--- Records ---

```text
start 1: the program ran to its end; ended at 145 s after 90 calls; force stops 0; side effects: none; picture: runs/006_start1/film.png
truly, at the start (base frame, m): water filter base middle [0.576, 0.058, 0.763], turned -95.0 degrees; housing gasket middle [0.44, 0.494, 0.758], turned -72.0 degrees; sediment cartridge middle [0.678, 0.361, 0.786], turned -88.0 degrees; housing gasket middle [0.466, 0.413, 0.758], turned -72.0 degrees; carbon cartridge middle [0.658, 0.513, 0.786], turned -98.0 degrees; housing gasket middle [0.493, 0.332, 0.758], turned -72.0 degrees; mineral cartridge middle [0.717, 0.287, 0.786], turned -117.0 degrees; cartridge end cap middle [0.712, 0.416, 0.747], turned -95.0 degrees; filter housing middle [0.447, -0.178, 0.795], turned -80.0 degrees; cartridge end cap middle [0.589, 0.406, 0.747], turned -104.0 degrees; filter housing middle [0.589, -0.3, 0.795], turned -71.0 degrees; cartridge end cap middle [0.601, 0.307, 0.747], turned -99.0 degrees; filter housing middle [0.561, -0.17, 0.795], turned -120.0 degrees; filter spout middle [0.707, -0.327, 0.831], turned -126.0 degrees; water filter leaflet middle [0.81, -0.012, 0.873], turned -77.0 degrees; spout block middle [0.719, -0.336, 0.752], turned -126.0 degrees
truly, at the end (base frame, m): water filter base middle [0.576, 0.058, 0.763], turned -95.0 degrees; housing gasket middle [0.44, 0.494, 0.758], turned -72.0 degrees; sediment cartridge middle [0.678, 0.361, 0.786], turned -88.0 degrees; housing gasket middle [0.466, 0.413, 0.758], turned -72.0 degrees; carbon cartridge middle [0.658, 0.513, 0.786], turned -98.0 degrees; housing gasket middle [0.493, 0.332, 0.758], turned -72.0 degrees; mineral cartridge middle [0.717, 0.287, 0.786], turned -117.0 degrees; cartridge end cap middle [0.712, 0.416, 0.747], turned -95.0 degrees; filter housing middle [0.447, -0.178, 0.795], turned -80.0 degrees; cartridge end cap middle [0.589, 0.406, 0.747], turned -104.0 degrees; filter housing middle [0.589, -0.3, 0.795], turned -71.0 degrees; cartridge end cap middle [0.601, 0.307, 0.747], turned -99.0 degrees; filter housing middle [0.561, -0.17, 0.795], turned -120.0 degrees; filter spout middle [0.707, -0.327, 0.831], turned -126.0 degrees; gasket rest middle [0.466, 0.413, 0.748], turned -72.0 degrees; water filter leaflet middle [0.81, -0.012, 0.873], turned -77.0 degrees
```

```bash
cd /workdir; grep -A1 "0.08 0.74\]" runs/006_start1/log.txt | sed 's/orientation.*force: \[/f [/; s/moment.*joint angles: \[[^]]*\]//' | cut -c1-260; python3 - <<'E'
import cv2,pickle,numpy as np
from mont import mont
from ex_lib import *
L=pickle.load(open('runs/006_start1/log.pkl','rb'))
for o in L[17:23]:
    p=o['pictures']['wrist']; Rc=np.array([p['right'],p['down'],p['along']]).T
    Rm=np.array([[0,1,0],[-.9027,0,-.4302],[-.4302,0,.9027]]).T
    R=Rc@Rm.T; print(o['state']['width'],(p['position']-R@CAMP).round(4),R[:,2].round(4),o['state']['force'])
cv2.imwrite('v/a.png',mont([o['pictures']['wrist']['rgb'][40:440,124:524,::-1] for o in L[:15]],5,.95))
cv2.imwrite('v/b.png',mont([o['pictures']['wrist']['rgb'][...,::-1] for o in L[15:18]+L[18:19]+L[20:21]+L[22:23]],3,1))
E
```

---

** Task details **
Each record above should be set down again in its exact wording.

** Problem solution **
```text
start 1: the program ran to its end; ended at 145 s after 90 calls; force stops 0; side effects: none; picture: runs/006_start1/film.png
truly, at the start (base frame, m): water filter base middle [0.576, 0.058, 0.763], turned -95.0 degrees; housing gasket middle [0.44, 0.494, 0.758], turned -72.0 degrees; sediment cartridge middle [0.678, 0.361, 0.786], turned -88.0 degrees; housing gasket middle [0.466, 0.413, 0.758], turned -72.0 degrees; carbon cartridge middle [0.658, 0.513, 0.786], turned -98.0 degrees; housing gasket middle [0.493, 0.332, 0.758], turned -72.0 degrees; mineral cartridge middle [0.717, 0.287, 0.786], turned -117.0 degrees; cartridge end cap middle [0.712, 0.416, 0.747], turned -95.0 degrees; filter housing middle [0.447, -0.178, 0.795], turned -80.0 degrees; cartridge end cap middle [0.589, 0.406, 0.747], turned -104.0 degrees; filter housing middle [0.589, -0.3, 0.795], turned -71.0 degrees; cartridge end cap middle [0.601, 0.307, 0.747], turned -99.0 degrees; filter housing middle [0.561, -0.17, 0.795], turned -120.0 degrees; filter spout middle [0.707, -0.327, 0.831], turned -126.0 degrees; water filter leaflet middle [0.81, -0.012, 0.873], turned -77.0 degrees; spout block middle [0.719, -0.336, 0.752], turned -126.0 degrees
truly, at the end (base frame, m): water filter base middle [0.576, 0.058, 0.763], turned -95.0 degrees; housing gasket middle [0.44, 0.494, 0.758], turned -72.0 degrees; sediment cartridge middle [0.678, 0.361, 0.786], turned -88.0 degrees; housing gasket middle [0.466, 0.413, 0.758], turned -72.0 degrees; carbon cartridge middle [0.658, 0.513, 0.786], turned -98.0 degrees; housing gasket middle [0.493, 0.332, 0.758], turned -72.0 degrees; mineral cartridge middle [0.717, 0.287, 0.786], turned -117.0 degrees; cartridge end cap middle [0.712, 0.416, 0.747], turned -95.0 degrees; filter housing middle [0.447, -0.178, 0.795], turned -80.0 degrees; cartridge end cap middle [0.589, 0.406, 0.747], turned -104.0 degrees; filter housing middle [0.589, -0.3, 0.795], turned -71.0 degrees; cartridge end cap middle [0.601, 0.307, 0.747], turned -99.0 degrees; filter housing middle [0.561, -0.17, 0.795], turned -120.0 degrees; filter spout middle [0.707, -0.327, 0.831], turned -126.0 degrees; gasket rest middle [0.466, 0.413, 0.748], turned -72.0 degrees; water filter leaflet middle [0.81, -0.012, 0.873], turned -77.0 degrees
```

```bash
cd /workdir; grep -A1 "0.08 0.74\]" runs/006_start1/log.txt | sed 's/orientation.*force: \[/f [/; s/moment.*joint angles: \[[^]]*\]//' | cut -c1-260; python3 - <<'E'
import cv2,pickle,numpy as np
from mont import mont
from ex_lib import *
L=pickle.load(open('runs/006_start1/log.pkl','rb'))
for o in L[17:23]:
    p=o['pictures']['wrist']; Rc=np.array([p['right'],p['down'],p['along']]).T
    Rm=np.array([[0,1,0],[-.9027,0,-.4302],[-.4302,0,.9027]]).T
    R=Rc@Rm.T; print(o['state']['width'],(p['position']-R@CAMP).round(4),R[:,2].round(4),o['state']['force'])
cv2.imwrite('v/a.png',mont([o['pictures']['wrist']['rgb'][40:440,124:524,::-1] for o in L[:15]],5,.95))
cv2.imwrite('v/b.png',mont([o['pictures']['wrist']['rgb'][...,::-1] for o in L[15:18]+L[18:19]+L[20:21]+L[22:23]],3,1))
E
```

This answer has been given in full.